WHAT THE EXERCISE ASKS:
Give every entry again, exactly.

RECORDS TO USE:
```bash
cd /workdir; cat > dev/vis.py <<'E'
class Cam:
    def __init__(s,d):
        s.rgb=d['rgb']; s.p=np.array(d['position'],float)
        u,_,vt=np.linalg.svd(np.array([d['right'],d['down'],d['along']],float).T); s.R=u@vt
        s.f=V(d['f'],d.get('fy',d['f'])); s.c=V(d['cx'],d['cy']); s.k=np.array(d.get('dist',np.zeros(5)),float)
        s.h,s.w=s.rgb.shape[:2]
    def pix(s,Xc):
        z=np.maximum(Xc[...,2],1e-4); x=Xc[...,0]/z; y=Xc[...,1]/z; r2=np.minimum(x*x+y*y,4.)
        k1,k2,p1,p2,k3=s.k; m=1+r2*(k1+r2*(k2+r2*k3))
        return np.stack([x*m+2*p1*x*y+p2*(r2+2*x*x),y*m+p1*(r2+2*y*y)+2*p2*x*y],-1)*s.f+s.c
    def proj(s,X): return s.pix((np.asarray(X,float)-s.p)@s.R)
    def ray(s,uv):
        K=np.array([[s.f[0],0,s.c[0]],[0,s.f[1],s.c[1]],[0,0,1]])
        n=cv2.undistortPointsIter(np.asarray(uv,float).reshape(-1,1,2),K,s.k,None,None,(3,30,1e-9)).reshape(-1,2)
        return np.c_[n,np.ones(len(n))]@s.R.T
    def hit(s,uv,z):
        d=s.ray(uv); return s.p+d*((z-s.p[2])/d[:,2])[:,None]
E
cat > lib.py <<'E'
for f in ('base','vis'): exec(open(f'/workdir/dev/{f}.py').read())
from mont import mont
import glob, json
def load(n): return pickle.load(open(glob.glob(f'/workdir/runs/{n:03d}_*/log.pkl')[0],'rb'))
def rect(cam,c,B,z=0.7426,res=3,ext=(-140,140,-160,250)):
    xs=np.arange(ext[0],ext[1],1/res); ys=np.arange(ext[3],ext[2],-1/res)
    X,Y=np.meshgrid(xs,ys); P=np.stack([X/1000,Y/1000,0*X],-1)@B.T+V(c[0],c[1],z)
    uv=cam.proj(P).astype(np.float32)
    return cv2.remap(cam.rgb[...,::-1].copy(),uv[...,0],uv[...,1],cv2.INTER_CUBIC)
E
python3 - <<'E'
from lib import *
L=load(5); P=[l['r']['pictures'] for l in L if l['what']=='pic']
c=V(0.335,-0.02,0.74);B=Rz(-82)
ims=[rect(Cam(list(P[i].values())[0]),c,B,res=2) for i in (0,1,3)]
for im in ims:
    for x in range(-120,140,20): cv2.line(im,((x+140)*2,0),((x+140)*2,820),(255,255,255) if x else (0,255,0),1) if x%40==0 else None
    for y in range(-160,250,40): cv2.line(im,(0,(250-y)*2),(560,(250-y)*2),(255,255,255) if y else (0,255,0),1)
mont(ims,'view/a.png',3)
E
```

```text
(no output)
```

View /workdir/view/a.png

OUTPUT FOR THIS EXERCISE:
```bash
cd /workdir; cat > dev/vis.py <<'E'
class Cam:
    def __init__(s,d):
        s.rgb=d['rgb']; s.p=np.array(d['position'],float)
        u,_,vt=np.linalg.svd(np.array([d['right'],d['down'],d['along']],float).T); s.R=u@vt
        s.f=V(d['f'],d.get('fy',d['f'])); s.c=V(d['cx'],d['cy']); s.k=np.array(d.get('dist',np.zeros(5)),float)
        s.h,s.w=s.rgb.shape[:2]
    def pix(s,Xc):
        z=np.maximum(Xc[...,2],1e-4); x=Xc[...,0]/z; y=Xc[...,1]/z; r2=np.minimum(x*x+y*y,4.)
        k1,k2,p1,p2,k3=s.k; m=1+r2*(k1+r2*(k2+r2*k3))
        return np.stack([x*m+2*p1*x*y+p2*(r2+2*x*x),y*m+p1*(r2+2*y*y)+2*p2*x*y],-1)*s.f+s.c
    def proj(s,X): return s.pix((np.asarray(X,float)-s.p)@s.R)
    def ray(s,uv):
        K=np.array([[s.f[0],0,s.c[0]],[0,s.f[1],s.c[1]],[0,0,1]])
        n=cv2.undistortPointsIter(np.asarray(uv,float).reshape(-1,1,2),K,s.k,None,None,(3,30,1e-9)).reshape(-1,2)
        return np.c_[n,np.ones(len(n))]@s.R.T
    def hit(s,uv,z):
        d=s.ray(uv); return s.p+d*((z-s.p[2])/d[:,2])[:,None]
E
cat > lib.py <<'E'
for f in ('base','vis'): exec(open(f'/workdir/dev/{f}.py').read())
from mont import mont
import glob, json
def load(n): return pickle.load(open(glob.glob(f'/workdir/runs/{n:03d}_*/log.pkl')[0],'rb'))
def rect(cam,c,B,z=0.7426,res=3,ext=(-140,140,-160,250)):
    xs=np.arange(ext[0],ext[1],1/res); ys=np.arange(ext[3],ext[2],-1/res)
    X,Y=np.meshgrid(xs,ys); P=np.stack([X/1000,Y/1000,0*X],-1)@B.T+V(c[0],c[1],z)
    uv=cam.proj(P).astype(np.float32)
    return cv2.remap(cam.rgb[...,::-1].copy(),uv[...,0],uv[...,1],cv2.INTER_CUBIC)
E
python3 - <<'E'
from lib import *
L=load(5); P=[l['r']['pictures'] for l in L if l['what']=='pic']
c=V(0.335,-0.02,0.74);B=Rz(-82)
ims=[rect(Cam(list(P[i].values())[0]),c,B,res=2) for i in (0,1,3)]
for im in ims:
    for x in range(-120,140,20): cv2.line(im,((x+140)*2,0),((x+140)*2,820),(255,255,255) if x else (0,255,0),1) if x%40==0 else None
    for y in range(-160,250,40): cv2.line(im,(0,(250-y)*2),(560,(250-y)*2),(255,255,255) if y else (0,255,0),1)
mont(ims,'view/a.png',3)
E
```

```text
(no output)
```

View /workdir/view/a.png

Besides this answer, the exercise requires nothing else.